09 de janeiro de 2008 • 15h06 • atualizado às 15h06

Josep Playà Maset

Espanha


Graças aos imigrantes, o número de alunos que participam voluntariamente das aulas de religião sobre o catolicismo não só se manteve como cresceu ligeiramente nos últimos anos no sistema escolar catalão, especialmente em certos bairros e cidades da Catalunha. É o que constata uma recente pesquisa qualitativa conduzida pela Federação dos Professores de Religião da Catalunha (Ferc).

Os dados mais recentes da Conferência Episcopal Espanhola (CEE), referentes ao ano letivo de 2006/7, indicam que três em cada quatro alunos opta por assistir a aulas de religião, no país. O relatório divulgado pela comissão de ensino e catequese da CEE em fevereiro do ano passado revelava uma ligeira queda, de 0,4%, no número de estudantes que optaram por esse curso, no ano passado. Na escola primária, mais de 80% dos alunos participam das aulas de religião; no ensino secundário, o total cai a 50% nas escolas públicas e a 69% nas escolas privadas.

Dadas as dimensões desses números nacionais, o impacto da imigração é pequeno, e só perceptível em Madri e na região da costa mediterrânea. Mas os números nacionais não se aplicam à Catalunha, onde a sociedade e as escolas vêm passando por um processo de secularização muito mais intenso nos últimos anos. Menos de metade dos alunos das escalas catalãs optam por assistir às aulas de religião, e essa porcentagem se deve em larga medida à presença de um largo número de escolas católicas nas quais, em termos práticos, participar das aulas de religião é obrigatório.

Nas escolas públicas primárias, apenas 32% dos alunos participam das aulas de religião, na Catalunha, e o índice se reduz a apenas 15% nas escolas secundárias. Já em 2000, diante da persistência dessa queda, os professores de religião da região organizaram um movimento para alertar contra o desaparecimento do ensino religioso na região. Mas a situação melhorou, posteriormente.

Nas escolas onde existem alunos imigrantes, especialmente os latino-americanos, é perceptível um aumento na demanda por aulas de religião católica, mesmo que as famílias dessas crianças se declarem membros de outras religiões. A pesquisa da Ferc serve para ratificar essa constatação.

As aulas de religião parecem apropriadas aos imigrantes, e eles não se importam que elas girem em torno de uma determinada modalidade de religião.

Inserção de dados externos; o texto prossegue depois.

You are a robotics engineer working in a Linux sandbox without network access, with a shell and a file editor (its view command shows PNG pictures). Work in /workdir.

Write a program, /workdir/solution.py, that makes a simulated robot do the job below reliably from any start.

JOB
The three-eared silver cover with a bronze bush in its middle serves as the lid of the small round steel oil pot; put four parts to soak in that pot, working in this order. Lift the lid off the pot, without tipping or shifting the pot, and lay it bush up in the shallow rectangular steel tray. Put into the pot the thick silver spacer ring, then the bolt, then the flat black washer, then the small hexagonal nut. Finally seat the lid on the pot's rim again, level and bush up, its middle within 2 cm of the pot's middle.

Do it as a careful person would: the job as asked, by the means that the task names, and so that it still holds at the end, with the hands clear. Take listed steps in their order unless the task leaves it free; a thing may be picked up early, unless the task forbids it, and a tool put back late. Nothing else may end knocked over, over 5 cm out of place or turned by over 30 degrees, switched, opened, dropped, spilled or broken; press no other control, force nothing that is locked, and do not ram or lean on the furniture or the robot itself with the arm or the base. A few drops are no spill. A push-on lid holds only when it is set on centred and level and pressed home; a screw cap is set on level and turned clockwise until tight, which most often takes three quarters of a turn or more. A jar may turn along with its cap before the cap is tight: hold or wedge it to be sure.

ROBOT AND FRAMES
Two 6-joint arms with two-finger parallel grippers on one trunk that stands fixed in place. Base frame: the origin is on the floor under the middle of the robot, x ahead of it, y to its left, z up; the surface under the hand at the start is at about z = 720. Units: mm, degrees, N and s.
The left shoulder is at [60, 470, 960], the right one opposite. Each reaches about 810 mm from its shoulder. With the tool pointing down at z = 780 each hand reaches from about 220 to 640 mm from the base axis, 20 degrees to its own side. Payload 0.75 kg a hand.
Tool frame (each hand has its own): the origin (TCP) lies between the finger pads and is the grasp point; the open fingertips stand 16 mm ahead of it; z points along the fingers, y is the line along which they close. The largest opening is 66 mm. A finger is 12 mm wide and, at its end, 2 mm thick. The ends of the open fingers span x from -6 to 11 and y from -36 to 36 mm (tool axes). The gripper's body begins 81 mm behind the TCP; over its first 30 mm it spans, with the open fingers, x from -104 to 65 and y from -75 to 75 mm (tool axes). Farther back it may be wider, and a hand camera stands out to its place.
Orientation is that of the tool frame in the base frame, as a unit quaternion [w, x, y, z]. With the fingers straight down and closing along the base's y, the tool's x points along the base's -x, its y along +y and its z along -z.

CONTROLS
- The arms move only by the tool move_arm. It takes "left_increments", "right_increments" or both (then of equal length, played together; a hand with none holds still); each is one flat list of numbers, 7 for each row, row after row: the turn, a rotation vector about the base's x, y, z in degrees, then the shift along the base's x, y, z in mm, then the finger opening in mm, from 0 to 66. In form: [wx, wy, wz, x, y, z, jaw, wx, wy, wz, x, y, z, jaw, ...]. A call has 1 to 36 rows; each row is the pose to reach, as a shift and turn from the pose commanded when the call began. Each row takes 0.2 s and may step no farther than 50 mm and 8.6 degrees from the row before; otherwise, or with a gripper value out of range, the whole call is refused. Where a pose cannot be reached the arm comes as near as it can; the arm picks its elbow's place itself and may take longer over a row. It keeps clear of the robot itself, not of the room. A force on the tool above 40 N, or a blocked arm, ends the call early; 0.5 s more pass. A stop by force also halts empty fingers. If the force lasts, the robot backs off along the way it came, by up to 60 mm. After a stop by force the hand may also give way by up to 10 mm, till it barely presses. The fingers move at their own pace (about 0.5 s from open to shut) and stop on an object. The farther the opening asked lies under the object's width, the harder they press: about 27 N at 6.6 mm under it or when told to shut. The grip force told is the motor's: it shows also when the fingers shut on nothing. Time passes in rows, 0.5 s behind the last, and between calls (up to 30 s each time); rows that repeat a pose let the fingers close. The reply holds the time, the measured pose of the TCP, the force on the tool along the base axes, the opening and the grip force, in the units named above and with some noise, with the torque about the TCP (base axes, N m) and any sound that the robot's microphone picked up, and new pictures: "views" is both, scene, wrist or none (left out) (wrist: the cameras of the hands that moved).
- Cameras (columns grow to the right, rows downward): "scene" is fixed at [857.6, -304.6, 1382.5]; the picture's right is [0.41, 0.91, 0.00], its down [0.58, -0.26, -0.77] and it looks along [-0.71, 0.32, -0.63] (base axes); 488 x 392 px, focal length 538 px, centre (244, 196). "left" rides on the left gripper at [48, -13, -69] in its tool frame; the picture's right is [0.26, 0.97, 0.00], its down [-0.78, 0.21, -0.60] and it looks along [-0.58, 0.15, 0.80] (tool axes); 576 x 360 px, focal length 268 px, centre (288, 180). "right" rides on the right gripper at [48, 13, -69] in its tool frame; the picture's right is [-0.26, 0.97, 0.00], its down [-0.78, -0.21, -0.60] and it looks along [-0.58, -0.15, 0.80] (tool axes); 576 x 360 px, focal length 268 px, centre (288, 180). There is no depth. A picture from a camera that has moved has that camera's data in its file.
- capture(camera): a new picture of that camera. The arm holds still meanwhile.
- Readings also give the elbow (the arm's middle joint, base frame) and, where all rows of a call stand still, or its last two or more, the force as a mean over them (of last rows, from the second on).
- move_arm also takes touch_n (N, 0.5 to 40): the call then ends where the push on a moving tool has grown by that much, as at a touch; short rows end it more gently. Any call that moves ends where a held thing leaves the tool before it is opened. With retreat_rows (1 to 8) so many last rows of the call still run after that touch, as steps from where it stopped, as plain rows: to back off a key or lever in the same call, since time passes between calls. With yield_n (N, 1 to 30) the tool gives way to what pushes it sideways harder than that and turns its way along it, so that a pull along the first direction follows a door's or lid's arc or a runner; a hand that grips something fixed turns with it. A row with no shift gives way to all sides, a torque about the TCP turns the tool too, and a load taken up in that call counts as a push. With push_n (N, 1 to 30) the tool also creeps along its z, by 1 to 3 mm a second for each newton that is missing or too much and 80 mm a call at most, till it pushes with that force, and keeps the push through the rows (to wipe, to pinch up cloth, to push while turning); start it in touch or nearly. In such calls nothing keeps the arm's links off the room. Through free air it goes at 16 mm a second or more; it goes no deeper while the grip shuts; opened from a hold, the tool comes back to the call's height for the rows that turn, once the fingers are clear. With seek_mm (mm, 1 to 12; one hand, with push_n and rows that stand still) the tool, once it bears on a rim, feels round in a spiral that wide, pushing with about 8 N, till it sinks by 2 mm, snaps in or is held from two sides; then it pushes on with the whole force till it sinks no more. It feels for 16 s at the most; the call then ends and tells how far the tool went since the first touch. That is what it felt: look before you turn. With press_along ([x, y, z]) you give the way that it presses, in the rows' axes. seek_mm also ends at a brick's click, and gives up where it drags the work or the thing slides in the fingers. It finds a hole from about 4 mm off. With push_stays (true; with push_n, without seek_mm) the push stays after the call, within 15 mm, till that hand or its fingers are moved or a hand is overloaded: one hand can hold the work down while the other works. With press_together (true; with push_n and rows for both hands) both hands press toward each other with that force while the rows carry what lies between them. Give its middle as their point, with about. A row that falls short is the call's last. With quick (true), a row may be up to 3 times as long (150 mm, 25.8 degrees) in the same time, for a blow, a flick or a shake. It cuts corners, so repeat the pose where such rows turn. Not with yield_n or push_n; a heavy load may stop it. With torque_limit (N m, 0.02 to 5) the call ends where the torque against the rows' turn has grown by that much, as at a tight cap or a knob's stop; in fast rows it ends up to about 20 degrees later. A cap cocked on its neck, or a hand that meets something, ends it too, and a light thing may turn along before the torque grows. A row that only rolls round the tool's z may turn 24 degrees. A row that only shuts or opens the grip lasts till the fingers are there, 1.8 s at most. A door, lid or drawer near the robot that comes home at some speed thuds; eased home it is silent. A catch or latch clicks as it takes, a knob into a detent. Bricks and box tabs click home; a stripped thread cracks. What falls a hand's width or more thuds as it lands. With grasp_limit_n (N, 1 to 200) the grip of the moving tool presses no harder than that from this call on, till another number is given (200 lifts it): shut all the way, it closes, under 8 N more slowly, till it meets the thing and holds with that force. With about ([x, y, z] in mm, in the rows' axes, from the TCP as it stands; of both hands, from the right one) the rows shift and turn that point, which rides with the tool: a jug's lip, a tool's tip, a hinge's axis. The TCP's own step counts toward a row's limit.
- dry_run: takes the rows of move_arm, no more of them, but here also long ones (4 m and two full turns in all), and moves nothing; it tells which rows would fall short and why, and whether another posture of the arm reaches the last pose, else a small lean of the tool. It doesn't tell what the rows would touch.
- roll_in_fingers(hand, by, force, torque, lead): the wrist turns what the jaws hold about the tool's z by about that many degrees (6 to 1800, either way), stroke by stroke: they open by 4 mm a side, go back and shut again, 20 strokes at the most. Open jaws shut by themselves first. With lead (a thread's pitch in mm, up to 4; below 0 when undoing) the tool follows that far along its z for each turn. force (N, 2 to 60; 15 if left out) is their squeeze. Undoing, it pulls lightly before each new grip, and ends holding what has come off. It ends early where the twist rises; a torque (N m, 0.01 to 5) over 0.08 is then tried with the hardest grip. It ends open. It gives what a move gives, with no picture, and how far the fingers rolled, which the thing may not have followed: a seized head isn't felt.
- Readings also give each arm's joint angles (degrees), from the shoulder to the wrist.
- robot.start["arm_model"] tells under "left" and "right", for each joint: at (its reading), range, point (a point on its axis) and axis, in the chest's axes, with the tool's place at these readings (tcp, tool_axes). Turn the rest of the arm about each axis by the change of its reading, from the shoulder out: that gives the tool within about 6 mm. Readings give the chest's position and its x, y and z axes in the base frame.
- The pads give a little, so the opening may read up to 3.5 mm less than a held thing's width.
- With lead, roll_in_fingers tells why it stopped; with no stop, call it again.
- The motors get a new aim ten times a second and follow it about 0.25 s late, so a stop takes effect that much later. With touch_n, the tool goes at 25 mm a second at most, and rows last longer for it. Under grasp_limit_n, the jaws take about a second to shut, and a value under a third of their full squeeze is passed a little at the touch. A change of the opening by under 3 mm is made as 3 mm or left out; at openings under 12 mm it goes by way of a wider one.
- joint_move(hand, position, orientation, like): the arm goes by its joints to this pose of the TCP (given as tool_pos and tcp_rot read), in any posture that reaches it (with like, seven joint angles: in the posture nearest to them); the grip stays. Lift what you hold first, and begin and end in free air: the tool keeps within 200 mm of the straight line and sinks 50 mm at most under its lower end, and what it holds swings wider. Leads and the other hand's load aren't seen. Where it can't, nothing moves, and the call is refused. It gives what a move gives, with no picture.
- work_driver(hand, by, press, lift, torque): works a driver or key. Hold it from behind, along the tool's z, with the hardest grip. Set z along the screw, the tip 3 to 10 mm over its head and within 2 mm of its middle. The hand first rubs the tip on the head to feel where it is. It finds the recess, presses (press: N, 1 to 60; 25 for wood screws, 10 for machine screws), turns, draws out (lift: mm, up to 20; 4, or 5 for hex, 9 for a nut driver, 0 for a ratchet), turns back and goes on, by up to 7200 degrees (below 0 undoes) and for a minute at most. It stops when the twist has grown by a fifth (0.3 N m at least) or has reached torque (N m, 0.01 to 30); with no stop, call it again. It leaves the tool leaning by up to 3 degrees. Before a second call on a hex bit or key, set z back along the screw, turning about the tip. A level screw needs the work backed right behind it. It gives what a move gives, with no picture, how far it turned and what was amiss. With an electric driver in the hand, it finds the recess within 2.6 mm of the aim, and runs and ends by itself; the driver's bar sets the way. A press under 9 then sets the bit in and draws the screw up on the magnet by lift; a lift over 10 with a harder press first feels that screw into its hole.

Em algumas escolas, de fato, as aulas de religião e as de cultura religiosa, que deveriam ser ministradas por professores de história ou filosofia, terminam se confundindo, diz Bernat Villaronga, da Ferc.

Maïsa Noguera, professora de religião do IES Milá i Fontanals, de Barcelona, sinaliza com toda naturalidade que "em minhas aulas temos alunos latino-americanos mais próximos das religiões evangélicas, e meninas paquistanesas e marroquinas de tradição muçulmana, algumas das quais assistem às aulas usando véus".

Susana Vila, vice-presidente da Ferc, considera que "a aula de religião se converteu, em muitos centros, em um instrumento de integração, e mais, em um dos poucos espaços da escola em que existe debate real entre os alunos imigrantes e os locais". A afirmação, surpreendente, é confirmada por outros professores, na pesquisa citada. "Ninguém gosta de dizê-lo porque é politicamente incorreto", afirma um deles. "Mas a integração nem sempre funciona. Pode-se perceber o fato nos pátios das escolas, onde os alunos imigrantes se agrupam em turmas por nacionalidade, se colocam em pontos separados e ocasionalmente se envolvem em confrontos com outros grupos".

"Para a maioria dos imigrantes, a religião é parte da identidade, e isso é perceptível", disse Villaronga. Já para os católicos, "é uma opção mais pessoal".